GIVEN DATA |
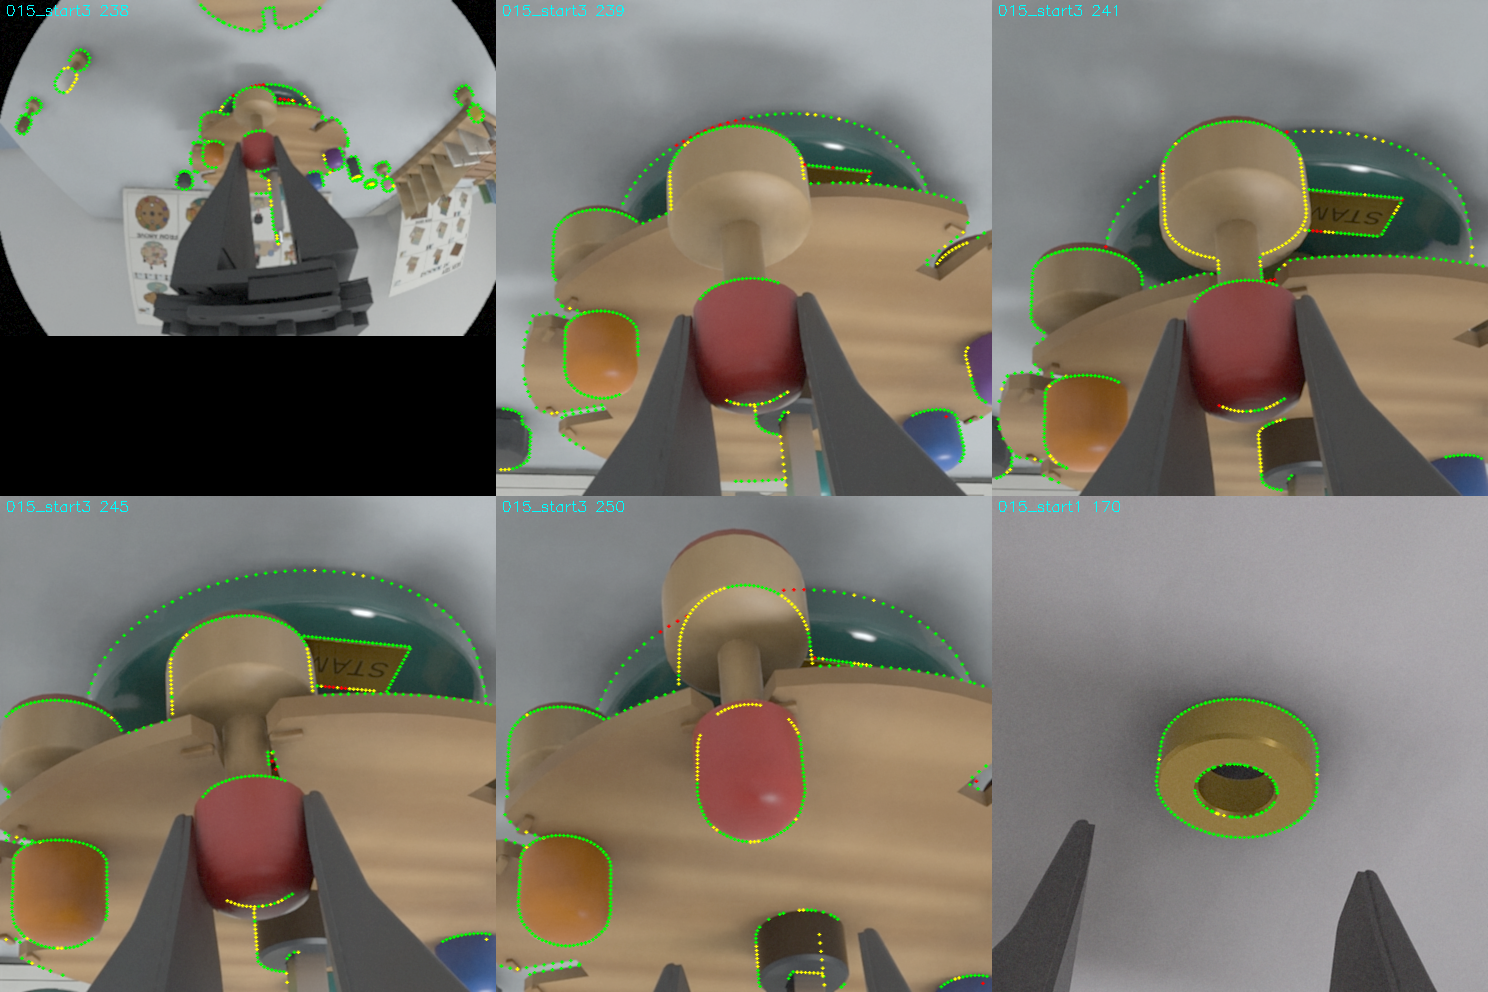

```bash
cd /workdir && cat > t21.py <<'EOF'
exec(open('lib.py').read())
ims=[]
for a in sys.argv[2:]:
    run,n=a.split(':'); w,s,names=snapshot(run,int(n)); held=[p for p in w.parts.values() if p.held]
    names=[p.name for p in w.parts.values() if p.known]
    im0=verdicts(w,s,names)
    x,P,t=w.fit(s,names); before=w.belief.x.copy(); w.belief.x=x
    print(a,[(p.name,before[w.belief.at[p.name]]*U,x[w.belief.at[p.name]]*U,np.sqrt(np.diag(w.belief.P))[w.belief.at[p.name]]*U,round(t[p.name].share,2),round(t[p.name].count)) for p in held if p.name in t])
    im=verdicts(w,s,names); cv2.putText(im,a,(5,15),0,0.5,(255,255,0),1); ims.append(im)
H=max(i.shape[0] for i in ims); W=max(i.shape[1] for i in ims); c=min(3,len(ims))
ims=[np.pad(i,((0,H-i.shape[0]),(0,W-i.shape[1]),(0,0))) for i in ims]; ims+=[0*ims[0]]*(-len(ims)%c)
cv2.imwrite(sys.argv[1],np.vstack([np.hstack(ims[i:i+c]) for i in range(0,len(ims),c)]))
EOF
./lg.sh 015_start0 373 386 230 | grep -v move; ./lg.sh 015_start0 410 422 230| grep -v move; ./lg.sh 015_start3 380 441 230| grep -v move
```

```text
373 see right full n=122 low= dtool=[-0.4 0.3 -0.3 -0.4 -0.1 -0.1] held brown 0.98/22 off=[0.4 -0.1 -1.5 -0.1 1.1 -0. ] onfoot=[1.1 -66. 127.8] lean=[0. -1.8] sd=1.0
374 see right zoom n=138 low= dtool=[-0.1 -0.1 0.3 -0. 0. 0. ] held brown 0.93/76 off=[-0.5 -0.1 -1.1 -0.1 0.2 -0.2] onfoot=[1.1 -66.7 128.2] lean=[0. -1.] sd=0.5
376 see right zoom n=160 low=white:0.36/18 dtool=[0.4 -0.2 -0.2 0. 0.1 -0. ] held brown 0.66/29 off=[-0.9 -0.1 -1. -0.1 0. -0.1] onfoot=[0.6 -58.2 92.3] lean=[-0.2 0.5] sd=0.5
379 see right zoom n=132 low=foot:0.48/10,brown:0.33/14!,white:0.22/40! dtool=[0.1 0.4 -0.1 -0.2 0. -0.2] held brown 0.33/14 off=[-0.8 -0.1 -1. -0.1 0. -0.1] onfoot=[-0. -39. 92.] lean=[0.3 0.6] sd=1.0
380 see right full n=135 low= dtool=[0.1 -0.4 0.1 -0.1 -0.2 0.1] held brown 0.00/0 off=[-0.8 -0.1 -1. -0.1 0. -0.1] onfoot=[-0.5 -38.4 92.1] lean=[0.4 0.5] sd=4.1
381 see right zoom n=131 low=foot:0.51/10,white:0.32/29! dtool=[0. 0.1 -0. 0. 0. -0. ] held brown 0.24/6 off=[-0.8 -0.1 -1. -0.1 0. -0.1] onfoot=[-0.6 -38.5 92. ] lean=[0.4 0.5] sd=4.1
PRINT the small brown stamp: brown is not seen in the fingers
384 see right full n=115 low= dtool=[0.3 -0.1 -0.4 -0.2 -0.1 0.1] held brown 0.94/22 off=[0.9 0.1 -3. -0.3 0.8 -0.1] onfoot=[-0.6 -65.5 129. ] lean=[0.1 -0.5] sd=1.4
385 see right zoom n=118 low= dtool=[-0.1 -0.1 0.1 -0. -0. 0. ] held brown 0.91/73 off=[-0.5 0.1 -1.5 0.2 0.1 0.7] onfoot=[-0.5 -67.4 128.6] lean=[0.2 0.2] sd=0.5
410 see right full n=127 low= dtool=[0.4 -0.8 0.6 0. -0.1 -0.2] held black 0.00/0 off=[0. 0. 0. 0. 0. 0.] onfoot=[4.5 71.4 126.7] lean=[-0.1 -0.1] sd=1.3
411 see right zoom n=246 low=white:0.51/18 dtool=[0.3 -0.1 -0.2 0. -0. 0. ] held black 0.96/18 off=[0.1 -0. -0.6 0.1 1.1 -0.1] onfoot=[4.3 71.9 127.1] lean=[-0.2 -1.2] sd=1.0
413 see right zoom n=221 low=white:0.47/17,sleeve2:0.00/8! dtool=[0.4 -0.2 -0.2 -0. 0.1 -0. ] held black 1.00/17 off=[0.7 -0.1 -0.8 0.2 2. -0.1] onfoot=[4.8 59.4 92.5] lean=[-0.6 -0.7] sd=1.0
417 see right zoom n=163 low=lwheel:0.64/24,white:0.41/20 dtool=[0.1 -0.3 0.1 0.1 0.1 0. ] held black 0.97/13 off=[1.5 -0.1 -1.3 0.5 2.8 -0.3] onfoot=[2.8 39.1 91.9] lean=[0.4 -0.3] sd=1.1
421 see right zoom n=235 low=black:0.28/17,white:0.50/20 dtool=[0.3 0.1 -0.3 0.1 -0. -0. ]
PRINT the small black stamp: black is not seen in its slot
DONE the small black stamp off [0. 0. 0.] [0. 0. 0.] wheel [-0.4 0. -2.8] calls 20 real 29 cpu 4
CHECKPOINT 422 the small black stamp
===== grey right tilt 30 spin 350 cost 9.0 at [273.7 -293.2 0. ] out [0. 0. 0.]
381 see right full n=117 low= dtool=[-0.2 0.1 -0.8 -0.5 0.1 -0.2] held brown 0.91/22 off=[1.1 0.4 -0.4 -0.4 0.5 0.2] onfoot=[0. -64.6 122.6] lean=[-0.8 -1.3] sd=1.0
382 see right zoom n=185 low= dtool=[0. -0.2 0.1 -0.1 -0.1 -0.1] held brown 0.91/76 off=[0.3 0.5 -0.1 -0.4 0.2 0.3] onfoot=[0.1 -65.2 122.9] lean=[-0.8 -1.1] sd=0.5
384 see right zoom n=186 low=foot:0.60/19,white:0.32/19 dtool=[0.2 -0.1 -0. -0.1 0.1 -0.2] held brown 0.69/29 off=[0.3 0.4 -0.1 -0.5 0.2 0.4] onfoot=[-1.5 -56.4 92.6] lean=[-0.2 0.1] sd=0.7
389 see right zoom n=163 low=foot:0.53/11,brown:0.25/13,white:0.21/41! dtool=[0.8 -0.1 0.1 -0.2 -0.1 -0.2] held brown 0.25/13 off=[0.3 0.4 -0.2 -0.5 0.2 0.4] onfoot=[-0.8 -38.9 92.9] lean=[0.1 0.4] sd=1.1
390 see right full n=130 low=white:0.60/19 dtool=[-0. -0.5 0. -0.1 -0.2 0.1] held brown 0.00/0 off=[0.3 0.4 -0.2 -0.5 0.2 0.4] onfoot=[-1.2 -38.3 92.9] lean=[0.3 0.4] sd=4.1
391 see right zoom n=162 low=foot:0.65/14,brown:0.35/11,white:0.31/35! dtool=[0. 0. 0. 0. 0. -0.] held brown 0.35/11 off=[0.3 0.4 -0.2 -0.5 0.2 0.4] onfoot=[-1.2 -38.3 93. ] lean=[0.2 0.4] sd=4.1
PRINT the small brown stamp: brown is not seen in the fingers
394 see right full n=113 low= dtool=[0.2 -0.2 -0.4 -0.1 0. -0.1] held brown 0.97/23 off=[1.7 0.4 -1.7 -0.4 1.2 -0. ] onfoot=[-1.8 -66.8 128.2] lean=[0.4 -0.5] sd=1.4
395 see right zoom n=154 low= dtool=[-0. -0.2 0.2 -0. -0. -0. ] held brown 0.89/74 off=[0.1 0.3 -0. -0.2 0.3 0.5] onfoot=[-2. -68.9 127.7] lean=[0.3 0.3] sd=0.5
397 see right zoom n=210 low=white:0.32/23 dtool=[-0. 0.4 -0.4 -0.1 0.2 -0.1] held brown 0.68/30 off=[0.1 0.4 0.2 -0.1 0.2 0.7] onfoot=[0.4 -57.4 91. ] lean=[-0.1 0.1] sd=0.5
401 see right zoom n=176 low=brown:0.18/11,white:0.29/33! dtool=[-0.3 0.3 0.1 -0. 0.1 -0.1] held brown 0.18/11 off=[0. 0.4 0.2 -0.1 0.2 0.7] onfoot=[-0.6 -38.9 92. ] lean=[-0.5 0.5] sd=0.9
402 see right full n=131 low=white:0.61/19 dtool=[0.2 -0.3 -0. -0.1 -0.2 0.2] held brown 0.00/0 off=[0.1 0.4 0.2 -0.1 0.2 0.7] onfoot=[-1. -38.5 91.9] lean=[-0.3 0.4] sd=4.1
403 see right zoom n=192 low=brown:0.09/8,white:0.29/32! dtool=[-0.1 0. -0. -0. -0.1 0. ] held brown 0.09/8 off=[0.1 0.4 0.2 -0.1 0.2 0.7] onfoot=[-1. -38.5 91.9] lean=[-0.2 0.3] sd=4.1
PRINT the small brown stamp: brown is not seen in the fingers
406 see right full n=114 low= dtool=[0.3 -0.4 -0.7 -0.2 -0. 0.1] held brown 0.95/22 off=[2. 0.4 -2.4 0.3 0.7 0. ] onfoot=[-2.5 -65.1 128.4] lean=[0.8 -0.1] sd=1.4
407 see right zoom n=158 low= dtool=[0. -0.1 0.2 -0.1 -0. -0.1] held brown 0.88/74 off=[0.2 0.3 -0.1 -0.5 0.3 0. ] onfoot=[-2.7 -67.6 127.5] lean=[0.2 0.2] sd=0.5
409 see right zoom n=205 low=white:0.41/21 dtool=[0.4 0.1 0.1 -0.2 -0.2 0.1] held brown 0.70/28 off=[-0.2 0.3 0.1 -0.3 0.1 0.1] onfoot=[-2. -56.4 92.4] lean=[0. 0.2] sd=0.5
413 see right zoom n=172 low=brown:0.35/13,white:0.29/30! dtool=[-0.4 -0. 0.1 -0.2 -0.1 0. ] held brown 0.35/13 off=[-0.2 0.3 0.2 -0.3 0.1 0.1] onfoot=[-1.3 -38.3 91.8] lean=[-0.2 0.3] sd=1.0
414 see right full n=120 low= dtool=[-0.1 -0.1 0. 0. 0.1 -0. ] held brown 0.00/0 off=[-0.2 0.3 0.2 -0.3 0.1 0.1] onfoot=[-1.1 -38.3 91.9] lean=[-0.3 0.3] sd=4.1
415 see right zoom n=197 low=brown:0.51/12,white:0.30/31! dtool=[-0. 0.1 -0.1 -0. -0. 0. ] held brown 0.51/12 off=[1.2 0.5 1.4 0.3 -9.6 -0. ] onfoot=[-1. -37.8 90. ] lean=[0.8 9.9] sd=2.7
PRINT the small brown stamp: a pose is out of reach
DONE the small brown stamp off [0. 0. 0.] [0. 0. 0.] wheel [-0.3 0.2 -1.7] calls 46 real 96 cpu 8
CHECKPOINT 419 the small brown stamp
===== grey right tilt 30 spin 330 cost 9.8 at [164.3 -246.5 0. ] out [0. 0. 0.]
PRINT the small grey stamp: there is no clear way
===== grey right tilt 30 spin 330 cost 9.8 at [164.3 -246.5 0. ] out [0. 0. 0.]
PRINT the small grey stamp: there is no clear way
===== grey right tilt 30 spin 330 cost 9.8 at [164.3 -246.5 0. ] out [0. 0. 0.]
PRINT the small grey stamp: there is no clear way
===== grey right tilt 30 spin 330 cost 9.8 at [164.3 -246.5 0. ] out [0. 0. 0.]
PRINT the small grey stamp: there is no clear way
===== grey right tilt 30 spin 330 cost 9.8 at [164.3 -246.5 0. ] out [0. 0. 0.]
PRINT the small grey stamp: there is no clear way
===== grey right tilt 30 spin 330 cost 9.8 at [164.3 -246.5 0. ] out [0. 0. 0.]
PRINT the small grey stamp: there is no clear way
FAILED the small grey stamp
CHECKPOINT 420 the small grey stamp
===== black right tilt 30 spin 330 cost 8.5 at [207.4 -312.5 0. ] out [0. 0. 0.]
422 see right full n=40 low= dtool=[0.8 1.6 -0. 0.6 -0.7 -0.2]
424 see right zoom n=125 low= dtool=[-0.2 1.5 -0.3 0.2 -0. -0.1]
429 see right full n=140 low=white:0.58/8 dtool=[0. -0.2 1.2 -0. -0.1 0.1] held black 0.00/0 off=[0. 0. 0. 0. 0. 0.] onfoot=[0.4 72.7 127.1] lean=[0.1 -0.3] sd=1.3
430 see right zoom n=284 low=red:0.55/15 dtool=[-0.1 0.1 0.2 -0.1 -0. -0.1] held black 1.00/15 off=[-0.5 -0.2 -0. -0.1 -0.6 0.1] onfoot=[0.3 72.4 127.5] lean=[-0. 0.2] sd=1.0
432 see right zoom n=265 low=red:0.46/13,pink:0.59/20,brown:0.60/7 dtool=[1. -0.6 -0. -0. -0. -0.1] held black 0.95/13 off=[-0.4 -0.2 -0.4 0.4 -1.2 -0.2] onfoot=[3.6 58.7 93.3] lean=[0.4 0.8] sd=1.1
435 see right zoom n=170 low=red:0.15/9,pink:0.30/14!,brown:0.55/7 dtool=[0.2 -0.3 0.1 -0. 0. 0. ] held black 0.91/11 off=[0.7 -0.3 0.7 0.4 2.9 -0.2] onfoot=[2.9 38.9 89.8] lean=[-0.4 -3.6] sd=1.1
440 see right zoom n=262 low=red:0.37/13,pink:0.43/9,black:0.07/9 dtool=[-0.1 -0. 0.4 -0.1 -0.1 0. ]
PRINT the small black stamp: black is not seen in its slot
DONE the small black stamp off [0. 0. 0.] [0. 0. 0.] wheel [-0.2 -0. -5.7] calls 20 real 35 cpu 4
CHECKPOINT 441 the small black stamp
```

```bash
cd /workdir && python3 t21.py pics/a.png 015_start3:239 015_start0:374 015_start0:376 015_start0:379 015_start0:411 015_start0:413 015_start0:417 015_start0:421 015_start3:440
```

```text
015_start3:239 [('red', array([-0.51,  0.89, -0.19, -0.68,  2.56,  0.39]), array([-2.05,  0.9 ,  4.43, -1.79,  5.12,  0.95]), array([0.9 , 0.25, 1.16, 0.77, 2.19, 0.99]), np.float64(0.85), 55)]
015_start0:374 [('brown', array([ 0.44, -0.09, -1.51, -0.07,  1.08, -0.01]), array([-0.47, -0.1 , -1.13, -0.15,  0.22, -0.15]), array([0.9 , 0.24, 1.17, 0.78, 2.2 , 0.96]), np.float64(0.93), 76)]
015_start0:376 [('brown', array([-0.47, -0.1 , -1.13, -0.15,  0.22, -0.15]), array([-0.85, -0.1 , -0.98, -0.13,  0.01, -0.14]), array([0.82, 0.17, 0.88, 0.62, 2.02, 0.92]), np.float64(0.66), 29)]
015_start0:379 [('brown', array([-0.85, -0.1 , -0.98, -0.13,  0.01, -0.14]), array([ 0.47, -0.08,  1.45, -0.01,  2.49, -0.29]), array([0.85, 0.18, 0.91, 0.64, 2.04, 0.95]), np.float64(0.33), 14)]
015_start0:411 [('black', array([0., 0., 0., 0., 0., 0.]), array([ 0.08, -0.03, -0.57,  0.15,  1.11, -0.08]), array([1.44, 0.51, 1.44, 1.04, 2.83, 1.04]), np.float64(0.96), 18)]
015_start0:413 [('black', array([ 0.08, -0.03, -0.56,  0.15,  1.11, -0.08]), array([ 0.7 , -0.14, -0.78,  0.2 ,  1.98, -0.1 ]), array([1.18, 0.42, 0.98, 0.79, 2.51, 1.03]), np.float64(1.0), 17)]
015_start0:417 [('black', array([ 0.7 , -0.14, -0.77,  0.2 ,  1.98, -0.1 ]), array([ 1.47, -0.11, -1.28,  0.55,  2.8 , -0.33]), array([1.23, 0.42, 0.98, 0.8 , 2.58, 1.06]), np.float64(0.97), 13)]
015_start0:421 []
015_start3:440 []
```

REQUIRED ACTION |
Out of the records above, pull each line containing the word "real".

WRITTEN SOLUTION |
DONE the small black stamp off [0. 0. 0.] [0. 0. 0.] wheel [-0.4 0. -2.8] calls 20 real 29 cpu 4
DONE the small brown stamp off [0. 0. 0.] [0. 0. 0.] wheel [-0.3 0.2 -1.7] calls 46 real 96 cpu 8
DONE the small black stamp off [0. 0. 0.] [0. 0. 0.] wheel [-0.2 -0. -5.7] calls 20 real 35 cpu 4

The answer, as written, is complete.